Fearing the actions of Superman are left unchecked, Batman takes on the man of steel, while the world wrestles with what kind of a hero it really needs. With Batman and Superman fighting each other, a new threat, Doomsday, is created by Lex Luthor. It’s up to Superman and Batman to set aside their differences along with Wonder Woman to stop Lex Luthor and Doomsday from destroying Metropolis.

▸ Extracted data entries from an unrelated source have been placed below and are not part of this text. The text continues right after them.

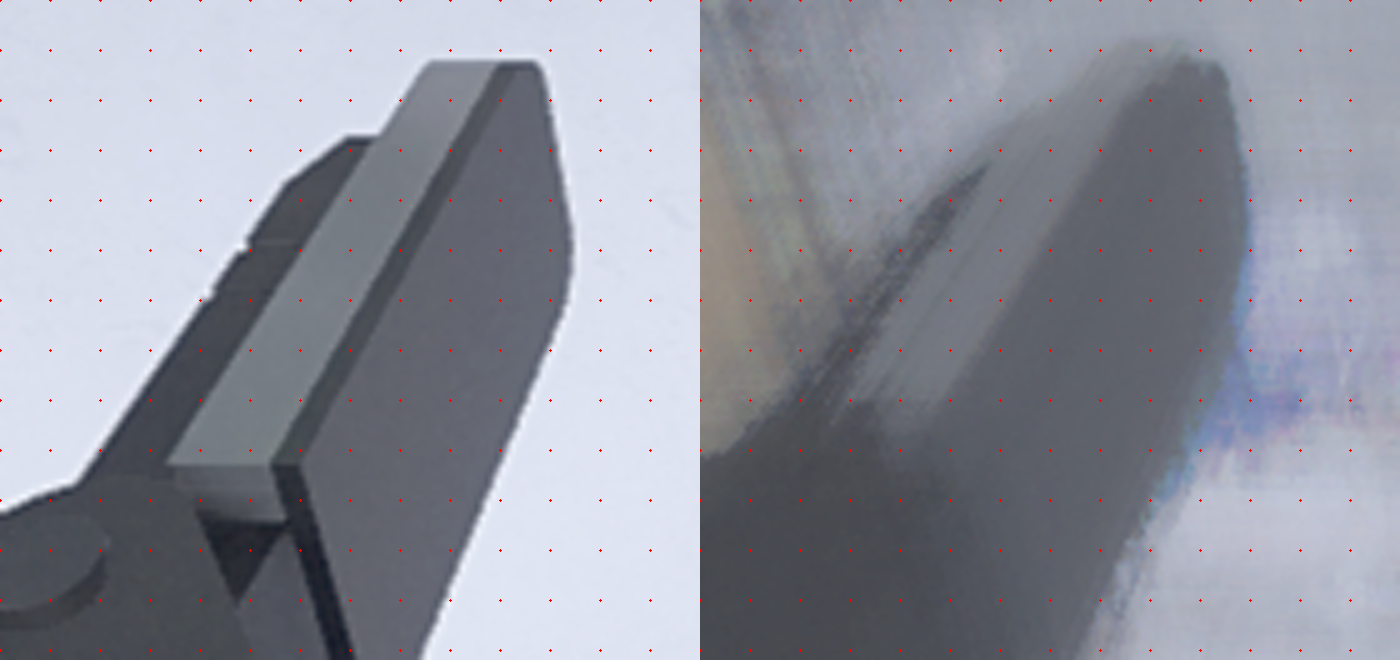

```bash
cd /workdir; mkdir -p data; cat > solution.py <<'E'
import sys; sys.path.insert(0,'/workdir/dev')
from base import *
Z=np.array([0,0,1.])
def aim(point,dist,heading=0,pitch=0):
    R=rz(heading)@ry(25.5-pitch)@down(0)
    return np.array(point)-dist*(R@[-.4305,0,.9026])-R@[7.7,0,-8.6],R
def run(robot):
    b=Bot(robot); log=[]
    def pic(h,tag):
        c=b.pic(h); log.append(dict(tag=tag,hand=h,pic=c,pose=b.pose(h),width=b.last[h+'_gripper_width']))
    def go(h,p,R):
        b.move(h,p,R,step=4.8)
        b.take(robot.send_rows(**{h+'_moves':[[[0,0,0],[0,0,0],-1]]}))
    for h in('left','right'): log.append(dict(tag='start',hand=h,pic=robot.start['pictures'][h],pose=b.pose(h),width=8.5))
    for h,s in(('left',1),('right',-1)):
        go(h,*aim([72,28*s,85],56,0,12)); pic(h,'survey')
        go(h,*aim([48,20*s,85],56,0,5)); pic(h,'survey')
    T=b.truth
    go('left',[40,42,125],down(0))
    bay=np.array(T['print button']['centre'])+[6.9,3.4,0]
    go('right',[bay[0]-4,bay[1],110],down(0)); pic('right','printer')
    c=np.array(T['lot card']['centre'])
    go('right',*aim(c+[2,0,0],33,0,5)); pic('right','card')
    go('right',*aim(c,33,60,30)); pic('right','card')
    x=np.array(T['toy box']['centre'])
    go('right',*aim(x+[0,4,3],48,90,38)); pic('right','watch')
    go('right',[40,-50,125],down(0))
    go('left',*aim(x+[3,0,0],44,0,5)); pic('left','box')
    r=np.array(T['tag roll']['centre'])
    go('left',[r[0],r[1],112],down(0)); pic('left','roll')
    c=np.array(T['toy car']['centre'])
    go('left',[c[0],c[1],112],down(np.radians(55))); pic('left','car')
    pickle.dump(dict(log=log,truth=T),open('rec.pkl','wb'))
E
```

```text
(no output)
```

‘Batman v Superman: Dawn of Justice’ is a long, mostly dull superhero movie that suffers from an inability to focus squarely on the film at hand. It’s getting tiresome seeing most comic book adaptations being used primarily as a feature length trailer for whatever movie is next down the line, without stopping to consider how to make the current film strong in its own right. It’s not to say that world building is bad, and it’s a natural and necessary part of developing a comic book universe, but at the expense of a story that succeeds in its own right it’s frustrating. DC are trying to do what Marvel has done with their cinematic universe, but in a shorter timeframe and in a way that feels more forced and less natural. The rush is understandable, given the sheer amount of money superhero films are generating at the moment, but this leads to a film that feels both overstuffed with too many narrative strands, yet underdeveloped. It’s a particular shame as the DC Universe features infinitely more interesting characters than their rivals at Marvel.
There are elements of promise within ‘Dawn of Justice’, namely the performances which bode well for the future. Ben Affleck was roundly mocked when cast as a slightly older version of Batman, but he turns out to be the best thing about the film. He absolutely nails Bruce Wayne and whilst his time in the cape is minimal, there’s a lot to like about this iteration. Jesse Eisenberg’s turn as Lex Luthor is likely to be divisive but I thought his performance was good fun and he struck a good balance between comedy and menace, albeit some of the lines don’t come off as well as they perhaps sounded in the writer’s room. Henry Cavill and Amy Adams were good in ‘Man of Steel’ and they’re good again here, whilst the main support do well with little to do (Jeremy Irons, Gal Gadot). The problems lie elsewhere, mainly in Zack Snyder’s subtle as a sledgehammer direction and Hans Zimmer’s worst score to date.
I happened to really like ‘Man of Steel’, but it’s surprising to see Zack Snyder build on one of the main criticisms of that film to deliver even more action sequences reliant on throwing superheroes into buildings and destroying cities. This culminates in the absolutely shambolic climactic battle, which combines CGI, explosions and a terrible hulking mess of a villain to create a conclusion that’s virtually impossible to follow. It is absolutely dreadful. This all comes after a lot of setup and the film doesn’t do a lot to warrant its lengthy runtime. There’s promise in the exploration of Superman’s role in the world and the opening sequence following the end of ‘Man of Steel’ from Bruce Wayne’s perspective is a compelling opener to lend credence to the conflict between the two men. Beyond this the film struggles to naturally bring the two characters together and the machinations to lead to the promised conflict come off as false.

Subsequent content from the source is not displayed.